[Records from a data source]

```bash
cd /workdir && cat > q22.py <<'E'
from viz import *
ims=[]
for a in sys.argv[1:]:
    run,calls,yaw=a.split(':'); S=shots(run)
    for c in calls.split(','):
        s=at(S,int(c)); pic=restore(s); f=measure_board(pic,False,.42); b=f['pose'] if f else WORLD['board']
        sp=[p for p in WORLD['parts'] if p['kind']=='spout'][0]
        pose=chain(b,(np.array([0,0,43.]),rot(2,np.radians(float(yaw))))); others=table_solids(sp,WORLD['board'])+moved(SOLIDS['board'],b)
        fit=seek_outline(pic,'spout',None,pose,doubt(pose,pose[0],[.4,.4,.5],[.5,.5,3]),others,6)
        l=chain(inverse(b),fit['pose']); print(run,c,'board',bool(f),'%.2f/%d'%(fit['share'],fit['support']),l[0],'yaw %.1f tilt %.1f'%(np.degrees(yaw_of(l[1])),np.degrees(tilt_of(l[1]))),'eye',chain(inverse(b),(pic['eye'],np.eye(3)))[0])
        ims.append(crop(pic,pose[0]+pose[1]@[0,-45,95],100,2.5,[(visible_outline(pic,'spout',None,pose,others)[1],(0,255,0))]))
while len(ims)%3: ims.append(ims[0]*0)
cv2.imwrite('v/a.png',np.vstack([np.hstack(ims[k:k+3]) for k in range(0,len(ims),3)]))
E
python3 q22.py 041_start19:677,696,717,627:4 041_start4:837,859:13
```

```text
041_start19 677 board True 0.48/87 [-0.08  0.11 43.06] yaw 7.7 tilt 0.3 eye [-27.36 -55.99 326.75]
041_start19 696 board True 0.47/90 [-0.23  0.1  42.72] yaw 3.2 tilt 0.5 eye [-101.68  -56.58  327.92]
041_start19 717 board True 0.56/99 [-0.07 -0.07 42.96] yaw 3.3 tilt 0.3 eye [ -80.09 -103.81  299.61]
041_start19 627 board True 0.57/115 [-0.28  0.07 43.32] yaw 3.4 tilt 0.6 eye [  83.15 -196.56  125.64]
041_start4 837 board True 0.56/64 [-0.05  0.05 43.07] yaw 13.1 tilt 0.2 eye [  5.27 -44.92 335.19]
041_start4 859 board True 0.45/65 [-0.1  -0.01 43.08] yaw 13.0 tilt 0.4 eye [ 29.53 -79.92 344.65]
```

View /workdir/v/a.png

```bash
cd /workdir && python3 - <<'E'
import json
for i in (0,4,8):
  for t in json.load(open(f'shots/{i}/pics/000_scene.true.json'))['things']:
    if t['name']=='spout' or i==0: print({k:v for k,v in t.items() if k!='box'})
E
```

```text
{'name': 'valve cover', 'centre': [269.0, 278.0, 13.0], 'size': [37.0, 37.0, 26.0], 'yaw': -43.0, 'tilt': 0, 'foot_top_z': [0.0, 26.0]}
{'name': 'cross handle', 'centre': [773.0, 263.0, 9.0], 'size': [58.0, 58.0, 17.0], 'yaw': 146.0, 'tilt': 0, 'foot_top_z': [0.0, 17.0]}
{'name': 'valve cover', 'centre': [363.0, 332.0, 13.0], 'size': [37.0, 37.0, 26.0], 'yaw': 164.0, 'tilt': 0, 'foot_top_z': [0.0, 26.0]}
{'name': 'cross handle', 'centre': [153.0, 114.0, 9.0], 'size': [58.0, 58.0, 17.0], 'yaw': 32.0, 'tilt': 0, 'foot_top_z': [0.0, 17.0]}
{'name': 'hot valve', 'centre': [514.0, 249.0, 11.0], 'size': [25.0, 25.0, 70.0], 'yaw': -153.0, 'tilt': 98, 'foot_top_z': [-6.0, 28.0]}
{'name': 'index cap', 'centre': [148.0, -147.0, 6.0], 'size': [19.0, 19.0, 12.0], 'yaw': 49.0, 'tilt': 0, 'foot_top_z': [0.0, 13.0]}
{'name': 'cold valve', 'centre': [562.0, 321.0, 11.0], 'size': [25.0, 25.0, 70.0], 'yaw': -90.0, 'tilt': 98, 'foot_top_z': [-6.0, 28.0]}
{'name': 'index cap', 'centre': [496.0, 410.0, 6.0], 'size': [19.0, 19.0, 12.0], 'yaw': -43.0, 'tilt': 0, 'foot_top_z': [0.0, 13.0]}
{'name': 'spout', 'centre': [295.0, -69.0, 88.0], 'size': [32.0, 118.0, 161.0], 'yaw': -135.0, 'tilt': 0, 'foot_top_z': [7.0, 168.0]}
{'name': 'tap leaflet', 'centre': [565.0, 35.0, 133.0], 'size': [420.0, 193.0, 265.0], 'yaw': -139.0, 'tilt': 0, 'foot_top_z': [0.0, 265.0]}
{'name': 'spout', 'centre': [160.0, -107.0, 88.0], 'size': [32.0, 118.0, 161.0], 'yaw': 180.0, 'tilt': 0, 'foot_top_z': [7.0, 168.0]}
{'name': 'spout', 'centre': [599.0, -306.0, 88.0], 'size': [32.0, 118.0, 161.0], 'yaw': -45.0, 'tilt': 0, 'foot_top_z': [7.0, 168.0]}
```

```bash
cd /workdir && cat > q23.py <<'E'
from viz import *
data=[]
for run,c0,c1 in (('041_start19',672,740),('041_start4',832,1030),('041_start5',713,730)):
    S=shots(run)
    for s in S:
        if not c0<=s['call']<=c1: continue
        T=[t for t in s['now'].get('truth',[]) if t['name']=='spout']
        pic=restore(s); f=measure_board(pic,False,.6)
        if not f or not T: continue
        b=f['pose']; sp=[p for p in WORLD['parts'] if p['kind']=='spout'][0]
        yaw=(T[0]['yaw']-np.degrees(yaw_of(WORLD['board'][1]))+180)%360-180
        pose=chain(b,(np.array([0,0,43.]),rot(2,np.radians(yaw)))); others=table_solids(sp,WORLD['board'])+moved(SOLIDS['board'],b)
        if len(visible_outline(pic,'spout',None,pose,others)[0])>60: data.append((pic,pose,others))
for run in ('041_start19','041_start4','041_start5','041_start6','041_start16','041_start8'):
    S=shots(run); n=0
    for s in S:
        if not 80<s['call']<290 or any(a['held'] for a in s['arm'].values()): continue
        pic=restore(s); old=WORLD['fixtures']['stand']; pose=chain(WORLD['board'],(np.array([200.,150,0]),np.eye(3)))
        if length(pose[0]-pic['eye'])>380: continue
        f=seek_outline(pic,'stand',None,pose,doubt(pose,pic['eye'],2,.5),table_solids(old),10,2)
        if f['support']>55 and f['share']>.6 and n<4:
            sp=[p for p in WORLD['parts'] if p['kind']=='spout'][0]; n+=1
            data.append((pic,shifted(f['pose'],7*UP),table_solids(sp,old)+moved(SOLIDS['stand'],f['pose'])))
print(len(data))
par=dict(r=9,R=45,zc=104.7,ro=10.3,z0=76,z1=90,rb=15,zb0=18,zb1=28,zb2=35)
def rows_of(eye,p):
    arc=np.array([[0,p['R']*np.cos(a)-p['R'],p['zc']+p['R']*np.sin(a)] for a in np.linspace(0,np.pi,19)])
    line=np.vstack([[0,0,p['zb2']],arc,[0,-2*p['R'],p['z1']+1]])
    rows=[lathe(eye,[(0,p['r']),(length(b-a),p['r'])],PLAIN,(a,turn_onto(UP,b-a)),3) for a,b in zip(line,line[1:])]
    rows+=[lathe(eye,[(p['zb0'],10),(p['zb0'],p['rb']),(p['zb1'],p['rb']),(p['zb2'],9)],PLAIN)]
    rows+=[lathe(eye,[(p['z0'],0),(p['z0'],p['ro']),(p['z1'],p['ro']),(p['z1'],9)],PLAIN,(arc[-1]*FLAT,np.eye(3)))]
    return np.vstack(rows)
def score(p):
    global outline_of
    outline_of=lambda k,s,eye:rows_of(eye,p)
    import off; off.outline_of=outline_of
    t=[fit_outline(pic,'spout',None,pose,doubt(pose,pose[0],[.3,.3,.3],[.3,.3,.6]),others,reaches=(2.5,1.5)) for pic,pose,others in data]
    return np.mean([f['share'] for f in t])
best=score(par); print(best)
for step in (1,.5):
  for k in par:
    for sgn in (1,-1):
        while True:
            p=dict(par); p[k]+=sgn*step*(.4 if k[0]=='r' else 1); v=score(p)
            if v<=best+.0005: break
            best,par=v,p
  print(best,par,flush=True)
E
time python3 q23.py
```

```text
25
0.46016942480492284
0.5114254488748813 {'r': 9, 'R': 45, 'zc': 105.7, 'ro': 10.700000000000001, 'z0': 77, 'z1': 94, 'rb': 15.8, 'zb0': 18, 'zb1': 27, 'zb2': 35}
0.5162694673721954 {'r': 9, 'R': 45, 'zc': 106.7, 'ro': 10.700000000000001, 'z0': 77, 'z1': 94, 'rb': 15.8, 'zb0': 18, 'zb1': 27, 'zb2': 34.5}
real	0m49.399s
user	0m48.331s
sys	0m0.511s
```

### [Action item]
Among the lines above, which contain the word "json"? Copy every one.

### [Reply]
import json
  for t in json.load(open(f'shots/{i}/pics/000_scene.true.json'))['things']:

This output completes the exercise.